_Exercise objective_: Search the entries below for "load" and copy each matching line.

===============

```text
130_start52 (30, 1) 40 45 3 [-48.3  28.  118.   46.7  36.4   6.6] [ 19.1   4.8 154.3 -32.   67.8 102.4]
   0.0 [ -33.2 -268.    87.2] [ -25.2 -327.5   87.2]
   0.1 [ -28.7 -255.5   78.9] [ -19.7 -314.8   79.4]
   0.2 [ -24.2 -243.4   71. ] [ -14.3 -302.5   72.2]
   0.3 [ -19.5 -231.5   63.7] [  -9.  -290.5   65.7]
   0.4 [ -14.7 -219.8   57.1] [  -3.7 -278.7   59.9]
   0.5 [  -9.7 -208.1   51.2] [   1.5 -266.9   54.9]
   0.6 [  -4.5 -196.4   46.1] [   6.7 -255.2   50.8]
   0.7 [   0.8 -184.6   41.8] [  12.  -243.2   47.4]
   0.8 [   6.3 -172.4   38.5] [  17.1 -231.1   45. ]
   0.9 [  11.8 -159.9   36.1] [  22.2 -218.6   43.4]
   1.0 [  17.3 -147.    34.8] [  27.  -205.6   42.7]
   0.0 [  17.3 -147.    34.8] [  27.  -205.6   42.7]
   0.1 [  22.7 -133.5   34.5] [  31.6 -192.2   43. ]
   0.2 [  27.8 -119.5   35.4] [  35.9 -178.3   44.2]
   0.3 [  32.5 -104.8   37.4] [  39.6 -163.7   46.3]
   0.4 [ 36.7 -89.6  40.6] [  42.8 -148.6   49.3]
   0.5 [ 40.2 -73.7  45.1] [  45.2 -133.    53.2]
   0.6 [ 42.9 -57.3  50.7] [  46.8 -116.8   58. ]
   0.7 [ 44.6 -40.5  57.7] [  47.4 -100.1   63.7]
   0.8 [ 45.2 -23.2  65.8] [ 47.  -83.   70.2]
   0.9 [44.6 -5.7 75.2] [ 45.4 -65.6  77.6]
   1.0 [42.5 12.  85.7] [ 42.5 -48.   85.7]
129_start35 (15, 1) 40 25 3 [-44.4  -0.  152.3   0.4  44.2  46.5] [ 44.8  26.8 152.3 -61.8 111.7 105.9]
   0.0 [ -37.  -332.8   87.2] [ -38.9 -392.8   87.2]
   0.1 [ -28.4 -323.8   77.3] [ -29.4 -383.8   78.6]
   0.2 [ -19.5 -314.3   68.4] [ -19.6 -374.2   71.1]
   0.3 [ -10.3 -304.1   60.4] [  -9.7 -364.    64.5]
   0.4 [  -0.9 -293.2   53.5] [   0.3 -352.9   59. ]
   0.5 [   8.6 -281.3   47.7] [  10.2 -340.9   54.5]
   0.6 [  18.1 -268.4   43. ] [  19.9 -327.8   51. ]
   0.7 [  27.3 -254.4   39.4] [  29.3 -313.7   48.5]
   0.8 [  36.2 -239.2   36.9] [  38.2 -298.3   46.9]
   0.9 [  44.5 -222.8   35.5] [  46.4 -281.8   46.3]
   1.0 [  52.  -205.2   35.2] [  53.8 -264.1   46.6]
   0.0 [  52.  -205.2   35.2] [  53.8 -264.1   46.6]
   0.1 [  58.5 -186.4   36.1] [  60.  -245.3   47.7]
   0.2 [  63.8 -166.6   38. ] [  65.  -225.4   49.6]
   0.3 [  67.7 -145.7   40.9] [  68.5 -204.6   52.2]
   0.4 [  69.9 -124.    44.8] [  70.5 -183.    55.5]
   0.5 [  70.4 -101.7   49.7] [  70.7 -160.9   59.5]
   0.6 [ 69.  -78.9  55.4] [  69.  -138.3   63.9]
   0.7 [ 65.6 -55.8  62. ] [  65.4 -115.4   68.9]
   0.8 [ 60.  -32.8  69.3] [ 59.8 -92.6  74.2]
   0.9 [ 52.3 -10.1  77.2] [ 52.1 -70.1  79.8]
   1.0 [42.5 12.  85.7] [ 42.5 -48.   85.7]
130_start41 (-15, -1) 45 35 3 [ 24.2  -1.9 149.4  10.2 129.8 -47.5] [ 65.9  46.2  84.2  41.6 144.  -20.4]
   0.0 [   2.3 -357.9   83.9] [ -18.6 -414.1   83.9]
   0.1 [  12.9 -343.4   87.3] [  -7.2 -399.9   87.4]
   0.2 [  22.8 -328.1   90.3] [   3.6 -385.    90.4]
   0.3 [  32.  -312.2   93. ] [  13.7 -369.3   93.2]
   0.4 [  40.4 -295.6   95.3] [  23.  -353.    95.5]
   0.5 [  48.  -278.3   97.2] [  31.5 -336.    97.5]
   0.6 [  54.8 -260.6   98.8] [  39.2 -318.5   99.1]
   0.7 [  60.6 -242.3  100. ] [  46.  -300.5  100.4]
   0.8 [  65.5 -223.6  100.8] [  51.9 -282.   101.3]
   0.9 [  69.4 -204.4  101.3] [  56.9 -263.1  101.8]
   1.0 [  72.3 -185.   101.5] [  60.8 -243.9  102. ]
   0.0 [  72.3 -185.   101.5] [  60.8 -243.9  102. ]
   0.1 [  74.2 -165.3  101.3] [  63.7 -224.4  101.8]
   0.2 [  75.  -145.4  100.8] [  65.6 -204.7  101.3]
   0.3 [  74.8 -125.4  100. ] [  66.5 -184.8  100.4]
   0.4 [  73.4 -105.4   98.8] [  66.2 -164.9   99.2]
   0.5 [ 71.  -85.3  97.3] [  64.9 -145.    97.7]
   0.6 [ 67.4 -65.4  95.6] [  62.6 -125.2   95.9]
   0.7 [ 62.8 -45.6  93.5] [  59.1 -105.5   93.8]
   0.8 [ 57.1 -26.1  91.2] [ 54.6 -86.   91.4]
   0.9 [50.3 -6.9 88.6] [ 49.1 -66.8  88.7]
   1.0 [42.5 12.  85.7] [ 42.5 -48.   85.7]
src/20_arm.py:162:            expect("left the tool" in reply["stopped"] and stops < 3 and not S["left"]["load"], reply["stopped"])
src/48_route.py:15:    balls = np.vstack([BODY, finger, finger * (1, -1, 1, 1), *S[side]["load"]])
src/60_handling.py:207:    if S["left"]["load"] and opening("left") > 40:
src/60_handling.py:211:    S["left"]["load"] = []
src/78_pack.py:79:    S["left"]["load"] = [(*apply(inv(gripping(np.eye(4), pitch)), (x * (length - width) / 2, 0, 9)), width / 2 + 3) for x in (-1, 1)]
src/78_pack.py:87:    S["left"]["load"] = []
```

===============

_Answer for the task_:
src/20_arm.py:162:            expect("left the tool" in reply["stopped"] and stops < 3 and not S["left"]["load"], reply["stopped"])
src/48_route.py:15:    balls = np.vstack([BODY, finger, finger * (1, -1, 1, 1), *S[side]["load"]])
src/60_handling.py:207:    if S["left"]["load"] and opening("left") > 40:
src/60_handling.py:211:    S["left"]["load"] = []
src/78_pack.py:79:    S["left"]["load"] = [(*apply(inv(gripping(np.eye(4), pitch)), (x * (length - width) / 2, 0, 9)), width / 2 + 3) for x in (-1, 1)]
src/78_pack.py:87:    S["left"]["load"] = []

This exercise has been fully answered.